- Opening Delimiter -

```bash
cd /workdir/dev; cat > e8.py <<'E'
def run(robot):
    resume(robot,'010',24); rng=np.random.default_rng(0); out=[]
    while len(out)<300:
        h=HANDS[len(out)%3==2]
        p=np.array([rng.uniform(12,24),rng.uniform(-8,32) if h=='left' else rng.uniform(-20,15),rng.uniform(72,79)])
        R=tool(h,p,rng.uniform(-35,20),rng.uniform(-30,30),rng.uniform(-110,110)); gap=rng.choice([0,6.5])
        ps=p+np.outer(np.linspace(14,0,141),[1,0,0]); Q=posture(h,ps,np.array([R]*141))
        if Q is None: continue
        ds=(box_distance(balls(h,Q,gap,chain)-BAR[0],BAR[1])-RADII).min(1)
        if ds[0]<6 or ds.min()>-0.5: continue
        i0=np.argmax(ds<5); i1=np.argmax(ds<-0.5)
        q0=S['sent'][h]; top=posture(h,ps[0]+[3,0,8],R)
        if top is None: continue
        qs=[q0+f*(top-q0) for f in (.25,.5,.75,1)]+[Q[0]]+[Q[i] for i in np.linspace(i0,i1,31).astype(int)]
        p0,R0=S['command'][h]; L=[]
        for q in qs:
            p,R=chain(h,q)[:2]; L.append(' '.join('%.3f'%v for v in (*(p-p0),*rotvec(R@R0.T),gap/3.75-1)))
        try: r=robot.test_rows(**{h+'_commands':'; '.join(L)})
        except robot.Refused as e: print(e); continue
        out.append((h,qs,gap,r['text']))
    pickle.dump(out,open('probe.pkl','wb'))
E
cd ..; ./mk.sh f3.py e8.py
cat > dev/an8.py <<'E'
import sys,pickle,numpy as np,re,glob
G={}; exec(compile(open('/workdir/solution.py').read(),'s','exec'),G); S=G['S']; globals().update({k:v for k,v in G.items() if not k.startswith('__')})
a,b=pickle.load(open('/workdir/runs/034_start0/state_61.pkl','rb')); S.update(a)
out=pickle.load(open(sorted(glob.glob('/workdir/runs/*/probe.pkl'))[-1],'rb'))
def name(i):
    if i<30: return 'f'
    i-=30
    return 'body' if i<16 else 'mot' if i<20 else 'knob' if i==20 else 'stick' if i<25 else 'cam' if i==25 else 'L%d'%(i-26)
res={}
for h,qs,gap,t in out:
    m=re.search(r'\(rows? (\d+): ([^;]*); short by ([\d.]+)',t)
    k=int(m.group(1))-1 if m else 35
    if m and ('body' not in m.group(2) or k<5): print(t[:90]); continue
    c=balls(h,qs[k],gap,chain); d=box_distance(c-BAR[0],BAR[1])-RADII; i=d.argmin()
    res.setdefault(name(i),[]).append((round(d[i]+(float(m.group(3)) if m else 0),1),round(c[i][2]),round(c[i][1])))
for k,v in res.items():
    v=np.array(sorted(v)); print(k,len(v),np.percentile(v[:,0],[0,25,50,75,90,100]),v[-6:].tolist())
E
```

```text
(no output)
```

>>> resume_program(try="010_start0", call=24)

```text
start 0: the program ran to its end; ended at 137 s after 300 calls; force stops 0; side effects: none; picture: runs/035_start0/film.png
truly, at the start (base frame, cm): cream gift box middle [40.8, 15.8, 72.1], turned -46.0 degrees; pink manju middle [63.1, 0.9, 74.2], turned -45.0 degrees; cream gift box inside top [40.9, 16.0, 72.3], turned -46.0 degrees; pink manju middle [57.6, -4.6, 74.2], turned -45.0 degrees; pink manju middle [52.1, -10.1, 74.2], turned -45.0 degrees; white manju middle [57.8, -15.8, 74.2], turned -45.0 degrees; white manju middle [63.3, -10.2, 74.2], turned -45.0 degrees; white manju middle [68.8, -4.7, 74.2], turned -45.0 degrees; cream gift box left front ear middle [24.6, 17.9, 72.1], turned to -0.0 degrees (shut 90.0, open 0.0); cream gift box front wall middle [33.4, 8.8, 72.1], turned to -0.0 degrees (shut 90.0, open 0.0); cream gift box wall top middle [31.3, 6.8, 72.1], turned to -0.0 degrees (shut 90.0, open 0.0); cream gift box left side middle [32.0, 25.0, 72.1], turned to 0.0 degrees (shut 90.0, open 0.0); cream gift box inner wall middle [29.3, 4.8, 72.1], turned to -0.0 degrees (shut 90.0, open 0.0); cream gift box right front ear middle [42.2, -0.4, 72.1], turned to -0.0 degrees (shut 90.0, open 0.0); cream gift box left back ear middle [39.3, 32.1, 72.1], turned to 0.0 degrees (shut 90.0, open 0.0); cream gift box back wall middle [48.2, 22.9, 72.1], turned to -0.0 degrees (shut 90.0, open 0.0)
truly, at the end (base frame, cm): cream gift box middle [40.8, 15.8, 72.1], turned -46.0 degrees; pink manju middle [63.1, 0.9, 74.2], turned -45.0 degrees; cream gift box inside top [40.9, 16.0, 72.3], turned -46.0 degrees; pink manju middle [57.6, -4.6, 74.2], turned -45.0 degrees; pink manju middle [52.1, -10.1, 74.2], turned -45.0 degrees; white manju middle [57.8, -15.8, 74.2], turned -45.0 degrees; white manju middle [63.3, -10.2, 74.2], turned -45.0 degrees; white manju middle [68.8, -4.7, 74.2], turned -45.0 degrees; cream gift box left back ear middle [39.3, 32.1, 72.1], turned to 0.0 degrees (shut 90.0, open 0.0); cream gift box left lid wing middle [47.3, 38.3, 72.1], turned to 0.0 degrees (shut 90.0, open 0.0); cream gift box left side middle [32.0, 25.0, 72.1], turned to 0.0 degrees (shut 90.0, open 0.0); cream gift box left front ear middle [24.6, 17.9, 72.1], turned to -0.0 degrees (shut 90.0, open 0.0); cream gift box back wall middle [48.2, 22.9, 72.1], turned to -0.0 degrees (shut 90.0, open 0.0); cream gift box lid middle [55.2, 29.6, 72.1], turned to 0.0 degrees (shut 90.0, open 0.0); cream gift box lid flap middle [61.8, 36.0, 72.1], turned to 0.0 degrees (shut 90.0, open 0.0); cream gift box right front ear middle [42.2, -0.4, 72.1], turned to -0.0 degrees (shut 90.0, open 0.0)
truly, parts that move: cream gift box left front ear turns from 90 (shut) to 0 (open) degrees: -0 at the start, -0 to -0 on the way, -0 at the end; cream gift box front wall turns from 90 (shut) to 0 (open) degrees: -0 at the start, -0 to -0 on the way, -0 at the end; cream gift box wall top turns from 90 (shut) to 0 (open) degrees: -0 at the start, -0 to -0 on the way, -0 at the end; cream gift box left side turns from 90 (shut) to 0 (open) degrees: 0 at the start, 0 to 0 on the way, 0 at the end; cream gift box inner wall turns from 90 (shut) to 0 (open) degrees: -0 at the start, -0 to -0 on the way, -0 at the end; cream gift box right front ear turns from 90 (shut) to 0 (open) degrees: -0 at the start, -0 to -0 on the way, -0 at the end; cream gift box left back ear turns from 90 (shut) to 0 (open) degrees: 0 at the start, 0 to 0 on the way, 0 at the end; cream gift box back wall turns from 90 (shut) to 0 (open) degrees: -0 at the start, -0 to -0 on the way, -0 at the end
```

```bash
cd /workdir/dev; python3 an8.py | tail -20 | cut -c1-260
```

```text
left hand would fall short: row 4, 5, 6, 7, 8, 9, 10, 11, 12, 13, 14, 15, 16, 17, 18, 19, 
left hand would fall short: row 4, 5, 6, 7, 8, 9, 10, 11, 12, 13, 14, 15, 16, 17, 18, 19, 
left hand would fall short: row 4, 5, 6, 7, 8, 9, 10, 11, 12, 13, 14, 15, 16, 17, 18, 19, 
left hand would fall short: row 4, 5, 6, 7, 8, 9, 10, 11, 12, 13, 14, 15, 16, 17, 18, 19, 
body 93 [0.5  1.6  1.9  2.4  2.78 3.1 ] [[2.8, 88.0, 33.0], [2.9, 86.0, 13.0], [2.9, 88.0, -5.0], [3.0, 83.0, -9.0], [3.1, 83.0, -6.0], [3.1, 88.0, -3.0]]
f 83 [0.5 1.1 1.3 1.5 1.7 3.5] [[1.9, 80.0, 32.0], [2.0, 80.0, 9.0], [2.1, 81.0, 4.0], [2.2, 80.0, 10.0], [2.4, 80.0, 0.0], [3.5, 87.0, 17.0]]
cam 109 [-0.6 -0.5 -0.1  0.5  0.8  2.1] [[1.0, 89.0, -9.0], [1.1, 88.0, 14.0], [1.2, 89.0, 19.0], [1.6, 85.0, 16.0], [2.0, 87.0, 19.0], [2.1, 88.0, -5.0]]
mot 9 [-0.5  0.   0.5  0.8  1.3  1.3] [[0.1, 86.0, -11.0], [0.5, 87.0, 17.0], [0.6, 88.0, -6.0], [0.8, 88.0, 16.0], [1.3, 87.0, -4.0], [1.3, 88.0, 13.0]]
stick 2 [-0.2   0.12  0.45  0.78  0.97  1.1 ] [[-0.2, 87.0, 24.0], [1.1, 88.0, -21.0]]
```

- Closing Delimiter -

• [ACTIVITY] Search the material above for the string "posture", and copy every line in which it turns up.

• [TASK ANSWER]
        ps=p+np.outer(np.linspace(14,0,141),[1,0,0]); Q=posture(h,ps,np.array([R]*141))
        q0=S['sent'][h]; top=posture(h,ps[0]+[3,0,8],R)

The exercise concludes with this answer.